Frequently Asked Questions

Does Claude Design have a built-in way to save a design system?

Not across sessions in a persistent way. Claude Design doesn’t maintain memory between separate conversations. You have to export your design system documentation — tokens, component specs, Taste skill file — and paste it into new sessions manually. Some teams keep this in a shared Notion document or a simple text file in their project folder.

Can I use a custom typeface in Claude Design?

You can specify any typeface you want and Claude will incorporate it into the generated code. The font will need to be available via a CDN (Google Fonts, Adobe Fonts) for it to actually render in the output. If you’re using a proprietary typeface, you’ll need to handle the font loading separately after export.

What’s the difference between a Taste skill and a style prompt?

A style prompt is a one-time instruction you write in a single session. A Taste skill is a document you maintain and reuse. The Taste skill builds up over time — you add things that worked, remove things that didn’t, and refine the language. A style prompt is ad hoc. A Taste skill is an asset. The difference between taste and conviction in AI work is worth understanding if you want to get better at this.

How does Skill UI differ from just describing a component in a prompt?

Describing a component in a prompt generates that component once. Skill UI is a reference system — you define the component, give it a name, and then every subsequent prompt can say “use the card component from the Skill UI library” instead of re-describing it. The distinction matters when you’re building more than a few screens. Without a Skill UI reference, components drift.

Should I use Claude Design or Claude Code for UI work?

Depends on where you are in the process. Claude Design is better for visual exploration, design system definition, and prototyping. Claude Code is better when you’re building toward production and need the code to be precise, maintainable, and integrated with a real backend. The comparison between Claude Design and Claude Code for UI covers this in more detail. The short answer: use Claude Design first, then Claude Code when you’re ready to build.

Can I use reference screenshots from competitor products?
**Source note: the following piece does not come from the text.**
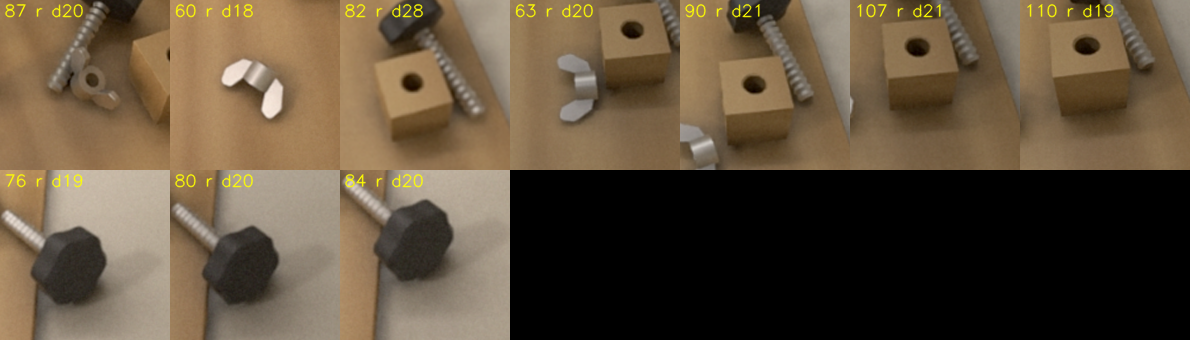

Technically yes, but be thoughtful. Using a competitor’s UI as direct reference risks your product looking like a derivative. Use competitor screenshots to identify what you want to avoid, not what you want to copy. For positive reference, look at products in adjacent categories that have strong design identity — the aesthetic principles transfer without the risk of convergence.


Key Takeaways

  • Claude Design defaults to a recognizable set of safe design choices. None are wrong, but none are distinctive.
  • Reference screenshots are your highest-leverage input. Use them before writing any text prompts.
  • Lock your design tokens first — colors, typography, spacing, radius — before building any screens.
  • A Taste skill is a reusable document that encodes your aesthetic preferences. Maintain it like code.
  • Explicit negative instructions (“avoid card-heavy layouts,” “don’t use Inter”) are as useful as positive direction.
  • Export and store your design system after every session. Claude has no cross-session memory.
  • For full-stack builds, Remy lets you carry your design decisions into a spec that drives the entire application — not just the UI layer.